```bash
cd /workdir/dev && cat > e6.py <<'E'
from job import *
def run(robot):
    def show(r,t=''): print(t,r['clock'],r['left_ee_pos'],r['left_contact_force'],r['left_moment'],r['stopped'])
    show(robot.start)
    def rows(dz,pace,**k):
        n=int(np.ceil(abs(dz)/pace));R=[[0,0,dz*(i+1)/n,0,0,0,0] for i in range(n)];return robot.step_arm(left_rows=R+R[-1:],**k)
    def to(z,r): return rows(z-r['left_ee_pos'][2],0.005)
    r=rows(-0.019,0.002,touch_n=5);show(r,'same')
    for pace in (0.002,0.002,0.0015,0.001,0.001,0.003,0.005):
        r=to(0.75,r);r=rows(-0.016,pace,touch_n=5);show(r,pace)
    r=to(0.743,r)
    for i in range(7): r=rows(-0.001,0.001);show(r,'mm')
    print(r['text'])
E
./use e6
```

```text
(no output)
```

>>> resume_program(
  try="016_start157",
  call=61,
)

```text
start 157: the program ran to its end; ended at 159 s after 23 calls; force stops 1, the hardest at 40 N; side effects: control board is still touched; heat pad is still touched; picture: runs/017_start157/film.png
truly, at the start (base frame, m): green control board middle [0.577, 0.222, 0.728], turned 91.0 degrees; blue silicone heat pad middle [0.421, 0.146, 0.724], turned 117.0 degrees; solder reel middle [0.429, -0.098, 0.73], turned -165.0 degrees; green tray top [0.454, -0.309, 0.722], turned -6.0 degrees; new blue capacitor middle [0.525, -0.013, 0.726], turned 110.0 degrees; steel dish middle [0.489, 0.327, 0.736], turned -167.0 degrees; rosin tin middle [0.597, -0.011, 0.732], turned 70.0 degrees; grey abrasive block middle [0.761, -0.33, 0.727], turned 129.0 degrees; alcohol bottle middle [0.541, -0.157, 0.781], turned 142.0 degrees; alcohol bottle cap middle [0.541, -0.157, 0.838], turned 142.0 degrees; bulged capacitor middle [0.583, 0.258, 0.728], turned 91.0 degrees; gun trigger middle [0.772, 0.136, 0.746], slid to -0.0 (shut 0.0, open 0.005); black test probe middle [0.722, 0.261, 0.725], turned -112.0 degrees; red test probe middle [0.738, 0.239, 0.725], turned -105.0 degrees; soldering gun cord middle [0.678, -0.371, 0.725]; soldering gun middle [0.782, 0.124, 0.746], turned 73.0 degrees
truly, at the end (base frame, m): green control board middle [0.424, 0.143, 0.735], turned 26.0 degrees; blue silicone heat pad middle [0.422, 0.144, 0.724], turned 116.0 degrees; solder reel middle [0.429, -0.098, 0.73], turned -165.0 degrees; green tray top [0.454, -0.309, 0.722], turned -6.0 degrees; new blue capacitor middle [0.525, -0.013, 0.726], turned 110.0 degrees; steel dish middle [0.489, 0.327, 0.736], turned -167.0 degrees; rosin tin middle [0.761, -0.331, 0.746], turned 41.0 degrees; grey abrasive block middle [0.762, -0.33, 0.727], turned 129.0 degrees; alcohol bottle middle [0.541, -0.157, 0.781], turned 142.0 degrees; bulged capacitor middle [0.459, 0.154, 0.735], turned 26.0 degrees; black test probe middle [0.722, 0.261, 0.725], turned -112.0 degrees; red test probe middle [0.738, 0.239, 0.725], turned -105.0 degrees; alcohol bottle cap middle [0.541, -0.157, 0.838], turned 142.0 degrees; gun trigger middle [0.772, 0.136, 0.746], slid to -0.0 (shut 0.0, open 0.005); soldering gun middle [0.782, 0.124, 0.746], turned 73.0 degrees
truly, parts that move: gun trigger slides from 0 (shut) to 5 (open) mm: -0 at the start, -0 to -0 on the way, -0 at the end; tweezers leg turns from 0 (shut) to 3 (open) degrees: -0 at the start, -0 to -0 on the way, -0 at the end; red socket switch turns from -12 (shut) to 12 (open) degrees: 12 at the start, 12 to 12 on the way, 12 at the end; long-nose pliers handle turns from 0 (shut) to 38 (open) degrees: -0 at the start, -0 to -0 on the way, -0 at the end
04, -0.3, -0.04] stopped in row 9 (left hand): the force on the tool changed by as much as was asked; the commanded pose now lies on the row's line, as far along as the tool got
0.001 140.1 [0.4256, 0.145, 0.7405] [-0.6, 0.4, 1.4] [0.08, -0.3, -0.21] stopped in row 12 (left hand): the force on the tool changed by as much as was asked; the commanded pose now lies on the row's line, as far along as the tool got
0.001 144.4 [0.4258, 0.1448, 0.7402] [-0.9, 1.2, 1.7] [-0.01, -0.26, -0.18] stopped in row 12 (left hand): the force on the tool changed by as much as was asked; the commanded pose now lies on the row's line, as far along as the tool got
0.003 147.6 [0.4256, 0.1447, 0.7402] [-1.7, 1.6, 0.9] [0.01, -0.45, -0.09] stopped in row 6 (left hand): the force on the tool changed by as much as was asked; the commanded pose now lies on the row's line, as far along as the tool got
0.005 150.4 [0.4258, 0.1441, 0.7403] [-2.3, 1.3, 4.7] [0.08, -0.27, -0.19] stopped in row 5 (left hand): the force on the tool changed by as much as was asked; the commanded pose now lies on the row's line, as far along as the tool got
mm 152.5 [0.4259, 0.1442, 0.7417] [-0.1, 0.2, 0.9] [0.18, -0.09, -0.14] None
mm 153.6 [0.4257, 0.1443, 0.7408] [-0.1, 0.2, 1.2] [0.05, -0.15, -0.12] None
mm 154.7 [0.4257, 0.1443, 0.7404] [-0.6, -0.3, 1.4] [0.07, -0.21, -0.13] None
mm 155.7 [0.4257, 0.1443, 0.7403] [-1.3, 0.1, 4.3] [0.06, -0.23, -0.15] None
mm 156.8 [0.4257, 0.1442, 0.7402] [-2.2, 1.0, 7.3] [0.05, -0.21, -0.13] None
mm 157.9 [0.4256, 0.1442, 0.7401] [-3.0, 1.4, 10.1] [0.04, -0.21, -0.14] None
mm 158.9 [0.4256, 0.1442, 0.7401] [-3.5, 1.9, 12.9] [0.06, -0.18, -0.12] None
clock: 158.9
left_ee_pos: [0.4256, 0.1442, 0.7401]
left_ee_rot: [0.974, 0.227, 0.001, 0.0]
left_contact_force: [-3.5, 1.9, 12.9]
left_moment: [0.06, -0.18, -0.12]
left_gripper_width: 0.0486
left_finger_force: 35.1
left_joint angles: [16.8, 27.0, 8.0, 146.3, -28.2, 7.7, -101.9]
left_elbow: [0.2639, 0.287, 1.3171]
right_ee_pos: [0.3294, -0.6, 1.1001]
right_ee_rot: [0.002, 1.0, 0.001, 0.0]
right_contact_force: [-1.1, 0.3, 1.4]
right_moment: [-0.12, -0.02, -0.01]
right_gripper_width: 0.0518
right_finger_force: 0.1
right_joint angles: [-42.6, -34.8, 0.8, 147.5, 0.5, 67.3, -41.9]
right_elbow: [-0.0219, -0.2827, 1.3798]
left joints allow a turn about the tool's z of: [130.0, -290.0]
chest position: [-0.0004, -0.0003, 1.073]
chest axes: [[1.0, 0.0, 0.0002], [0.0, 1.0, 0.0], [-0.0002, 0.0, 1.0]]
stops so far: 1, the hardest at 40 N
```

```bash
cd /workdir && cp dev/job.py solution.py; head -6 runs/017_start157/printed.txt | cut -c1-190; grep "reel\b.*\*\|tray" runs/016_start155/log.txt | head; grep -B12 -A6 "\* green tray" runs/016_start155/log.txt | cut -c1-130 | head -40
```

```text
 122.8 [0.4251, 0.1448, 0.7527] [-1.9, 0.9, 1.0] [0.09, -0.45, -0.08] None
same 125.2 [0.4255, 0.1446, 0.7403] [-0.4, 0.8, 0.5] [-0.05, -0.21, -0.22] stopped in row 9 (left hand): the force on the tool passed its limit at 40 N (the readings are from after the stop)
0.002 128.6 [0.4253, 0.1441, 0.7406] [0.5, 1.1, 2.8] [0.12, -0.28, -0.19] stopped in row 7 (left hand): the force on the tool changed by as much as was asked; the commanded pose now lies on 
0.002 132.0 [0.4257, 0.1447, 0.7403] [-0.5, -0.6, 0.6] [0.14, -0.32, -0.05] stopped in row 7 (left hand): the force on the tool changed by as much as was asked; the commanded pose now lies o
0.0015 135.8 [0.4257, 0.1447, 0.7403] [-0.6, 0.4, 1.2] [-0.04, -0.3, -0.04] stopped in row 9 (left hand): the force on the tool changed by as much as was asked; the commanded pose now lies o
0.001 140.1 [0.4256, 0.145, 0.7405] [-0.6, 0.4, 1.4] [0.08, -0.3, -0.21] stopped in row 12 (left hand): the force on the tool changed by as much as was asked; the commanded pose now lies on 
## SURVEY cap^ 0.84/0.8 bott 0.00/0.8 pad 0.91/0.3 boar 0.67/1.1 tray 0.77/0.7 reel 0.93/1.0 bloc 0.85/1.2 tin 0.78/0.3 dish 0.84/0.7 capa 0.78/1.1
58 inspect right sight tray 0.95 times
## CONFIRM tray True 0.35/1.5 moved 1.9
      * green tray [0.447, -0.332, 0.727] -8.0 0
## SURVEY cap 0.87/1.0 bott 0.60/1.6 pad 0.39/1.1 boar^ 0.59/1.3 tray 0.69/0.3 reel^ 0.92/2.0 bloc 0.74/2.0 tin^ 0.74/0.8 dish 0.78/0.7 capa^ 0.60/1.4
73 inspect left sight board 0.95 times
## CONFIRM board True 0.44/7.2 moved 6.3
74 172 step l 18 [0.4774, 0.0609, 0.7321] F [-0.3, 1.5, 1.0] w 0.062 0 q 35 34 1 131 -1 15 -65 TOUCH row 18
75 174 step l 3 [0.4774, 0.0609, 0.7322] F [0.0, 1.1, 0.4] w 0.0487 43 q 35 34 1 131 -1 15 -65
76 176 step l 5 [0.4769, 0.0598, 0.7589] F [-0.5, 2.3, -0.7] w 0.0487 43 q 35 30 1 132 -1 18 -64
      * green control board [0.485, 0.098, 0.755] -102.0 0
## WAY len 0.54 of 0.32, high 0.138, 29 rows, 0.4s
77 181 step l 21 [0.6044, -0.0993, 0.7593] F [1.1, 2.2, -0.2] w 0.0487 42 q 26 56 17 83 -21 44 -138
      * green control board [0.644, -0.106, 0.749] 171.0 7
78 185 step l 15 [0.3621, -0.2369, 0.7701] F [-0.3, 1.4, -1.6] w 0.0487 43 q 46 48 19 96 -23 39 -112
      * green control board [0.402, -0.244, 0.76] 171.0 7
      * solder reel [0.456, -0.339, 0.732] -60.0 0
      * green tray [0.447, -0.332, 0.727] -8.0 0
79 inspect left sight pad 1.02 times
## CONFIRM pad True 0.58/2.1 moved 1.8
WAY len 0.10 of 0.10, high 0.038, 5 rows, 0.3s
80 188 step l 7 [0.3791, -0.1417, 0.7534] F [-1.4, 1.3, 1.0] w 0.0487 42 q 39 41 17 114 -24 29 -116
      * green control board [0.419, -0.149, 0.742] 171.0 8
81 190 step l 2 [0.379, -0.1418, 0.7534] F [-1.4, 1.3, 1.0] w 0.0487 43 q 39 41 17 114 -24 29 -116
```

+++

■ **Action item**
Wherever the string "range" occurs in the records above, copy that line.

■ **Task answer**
        n=int(np.ceil(abs(dz)/pace));R=[[0,0,dz*(i+1)/n,0,0,0,0] for i in range(n)];return robot.step_arm(left_rows=R+R[-1:],**k)
    for i in range(7): r=rows(-0.001,0.001);show(r,'mm')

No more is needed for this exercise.